En hiver, les oiseaux de nos jardins luttent chaque jour pour survivre. Le froid, le manque de nourriture et les prédateurs les fragilisent. Vous pensez bien faire en installant une mangeoire ? Parfait. Mais certains gestes, mal maîtrisés, peuvent au contraire leur nuire gravement. Voici les 7 erreurs les plus fréquentes à éviter pour vraiment les aider… sans les mettre en danger.
1. Donner du pain ou des restes de table
Le pain, même sec, est un piège pour les oiseaux. Il gonfle dans leur estomac, les remplit… mais ne les nourrit pas correctement. Résultat : ils meurent parfois de faim, littéralement. Les aliments salés, sucrés, épicés ou avariés sont aussi à proscrire. Ce sont des dangers invisibles.
Préférez des graines de tournesol noires, des cacahuètes non salées ou encore des fruits frais comme les pommes et poires.
2. Utiliser des boules de graisse en filet
C’est une erreur courante : accrocher des boules toutes prêtes dans leurs filets colorés. Pourtant, ces filets coinceraient facilement les pattes ou le bec des oiseaux. Résultat : blessures, stress, parfois la mort. La solution ? Les faire soi-même, ou bien acheter des boules sans filet.
Recette maison de boules de graisse
- 250 g de suif de bœuf non salé ou 300 g de graisse végétale (sans huile de palme)
- 200 g de graines de tournesol noires
- 50 g de millet + 50 g de flocons d’avoine (optionnel)
Faites fondre la graisse doucement, ajoutez les graines, versez dans des moules… et laissez durcir. Simple et sans danger !
3. Oublier de nettoyer les mangeoires
Une mangeoire sale, c’est un nid à microbes. Les graines pourrissent, moisissent… et les maladies se propagent vite, surtout quand plusieurs oiseaux se nourrissent au même endroit.
Mieux vaut nettoyer une fois par semaine avec du vinaigre blanc dilué. Et chaque jour, pensez à retirer les restes humides et à changer l’eau.
4. Placer les mangeoires au mauvais endroit
Sur le rebord de la fenêtre ? Trop risqué : les oiseaux peuvent heurter la vitre en s’envolant. Trop bas, près du sol ? Attention aux chats.
Le bon emplacement : à 1,5 ou 2 m de hauteur, dans un endroit dégagé, mais à proximité d’arbres ou de haies pour permettre une fuite rapide en cas de danger.
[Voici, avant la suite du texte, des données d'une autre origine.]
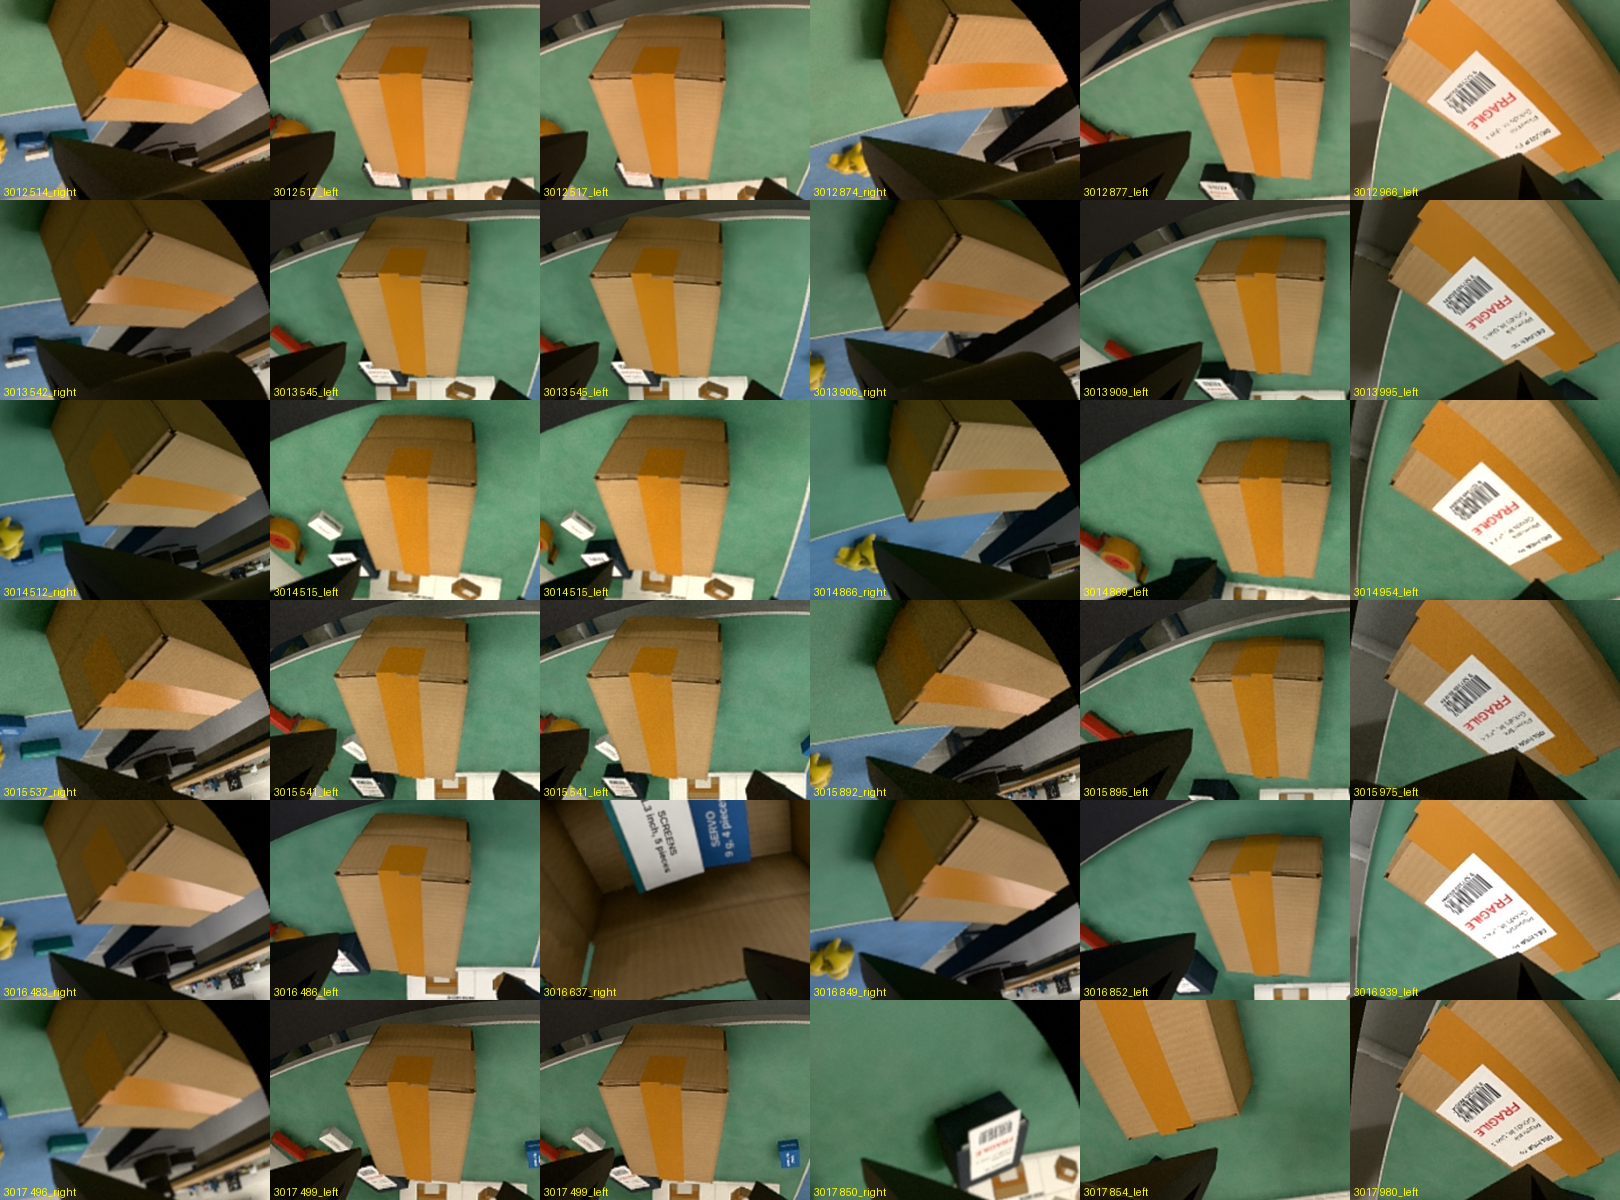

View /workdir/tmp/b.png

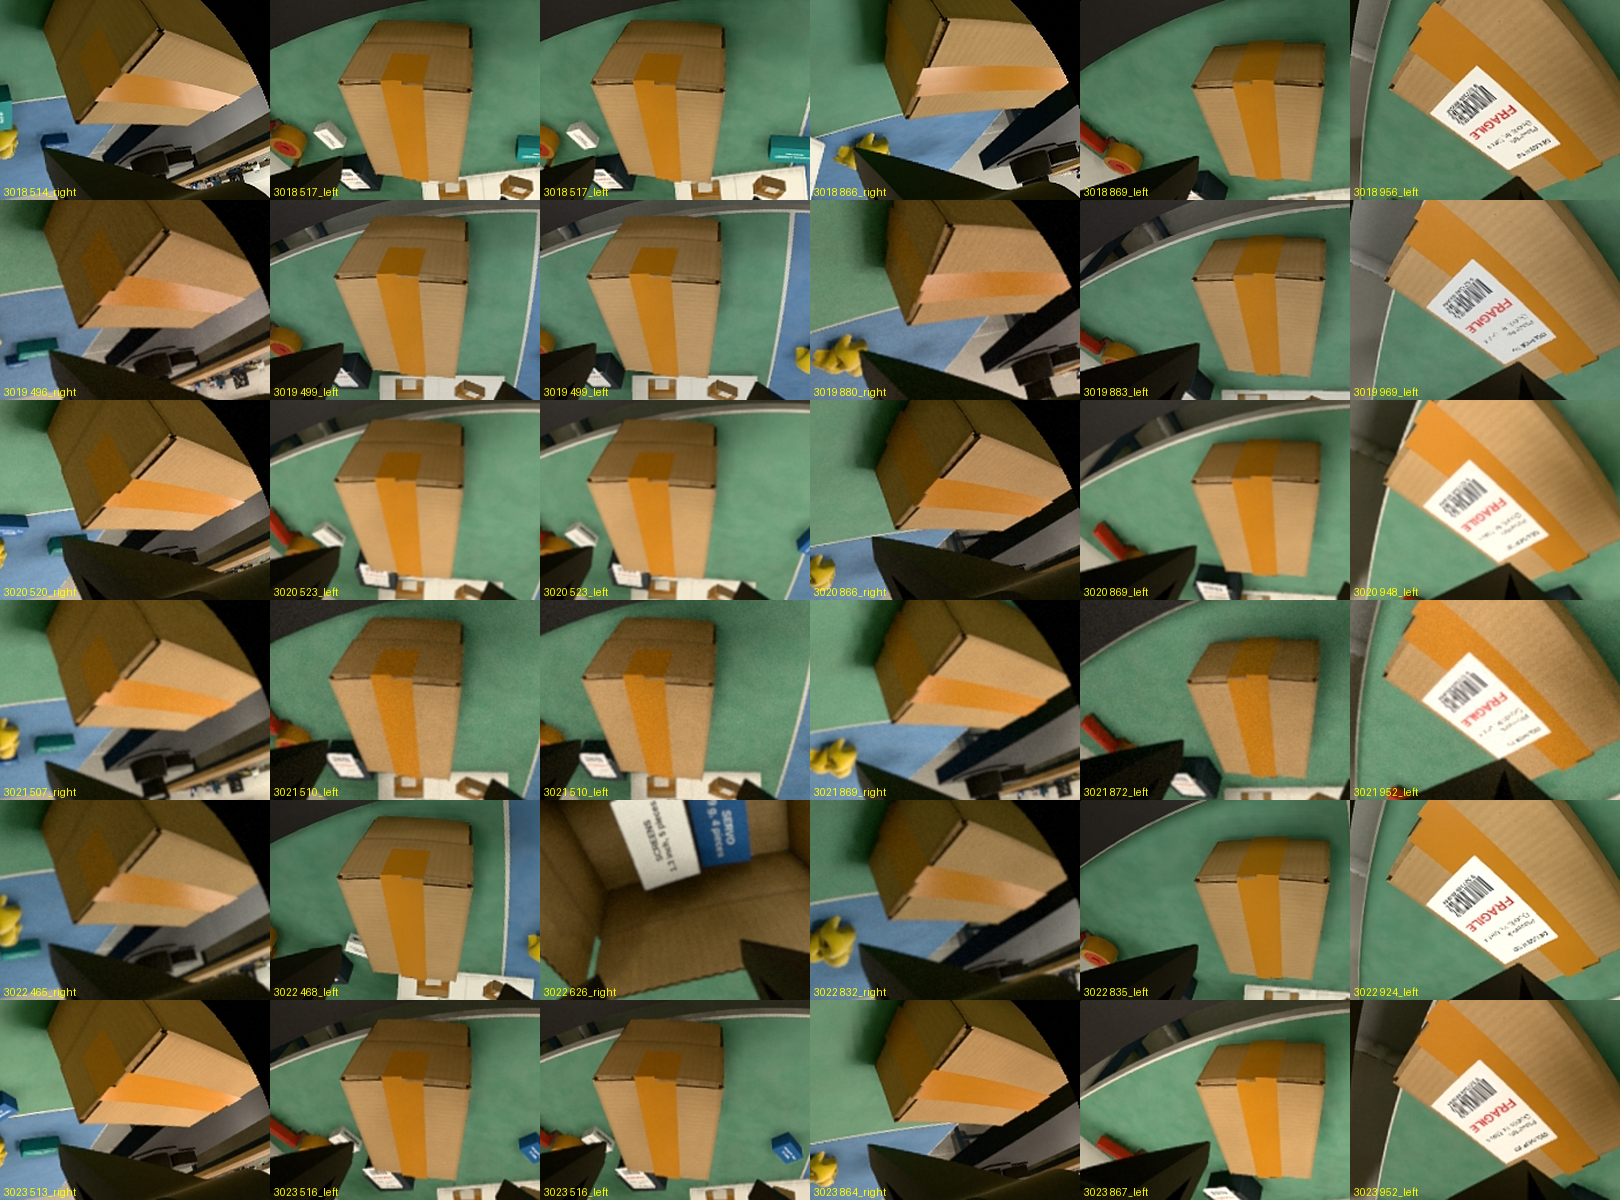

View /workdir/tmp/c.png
5. Ne pas adapter les mangeoires aux espèces
Toutes les espèces ne mangent pas de la même manière. Un rouge-gorge ne se suspend pas comme une mésange ! Il préfère un plateau accessible posé ou peu élevé.
- Mangeoires silos : idéales pour les mésanges
- Plateaux ou tables couvertes : parfaits pour moineaux, merles et pinsons
Mieux vous adapterez la forme de la mangeoire, plus vous accueillerez d’espèces.
6. Oublier l’eau
Ce n’est pas qu’une question de nourriture. En hiver, les flaques gèlent, les oiseaux n’ont plus d’eau pour boire ou se laver les plumes.
Proposez-leur un petit récipient d’eau propre, peu profond. Changez-le tous les jours, et cassez la glace si nécessaire. Ne mettez surtout pas d’alcool ou de sel pour « dégeler ».
7. Nourrir tout l’hiver… puis tout arrêter d’un coup
En mars, les températures remontent. Les oiseaux retrouvent des insectes et graines sauvages. Continuer à les nourrir après cette période peut perturber leur comportement, voire leur reproduction.
Commencez à nourrir à partir de mi-novembre, quand le froid s’installe, puis arrêtez en douceur fin mars, quand la nature reprend son cycle. N’interrompez jamais brutalement l’alimentation proposée.
Quelques conseils bonus pour bien faire
- Évitez l’huile de palme, toxique pour les oiseaux et nocive pour la planète
- Respectez les interdictions dans les parcs publics : certaines communes règlementent
- Restez discret et propre, surtout en ville, pour garder de bons rapports avec le voisinage
Avec ces gestes simples mais essentiels, vous offrez aux oiseaux un soutien précieux durant les mois les plus rudes. Et en retour ? Le plaisir quotidien de voir s’animer votre jardin de vie, de chant et de couleurs.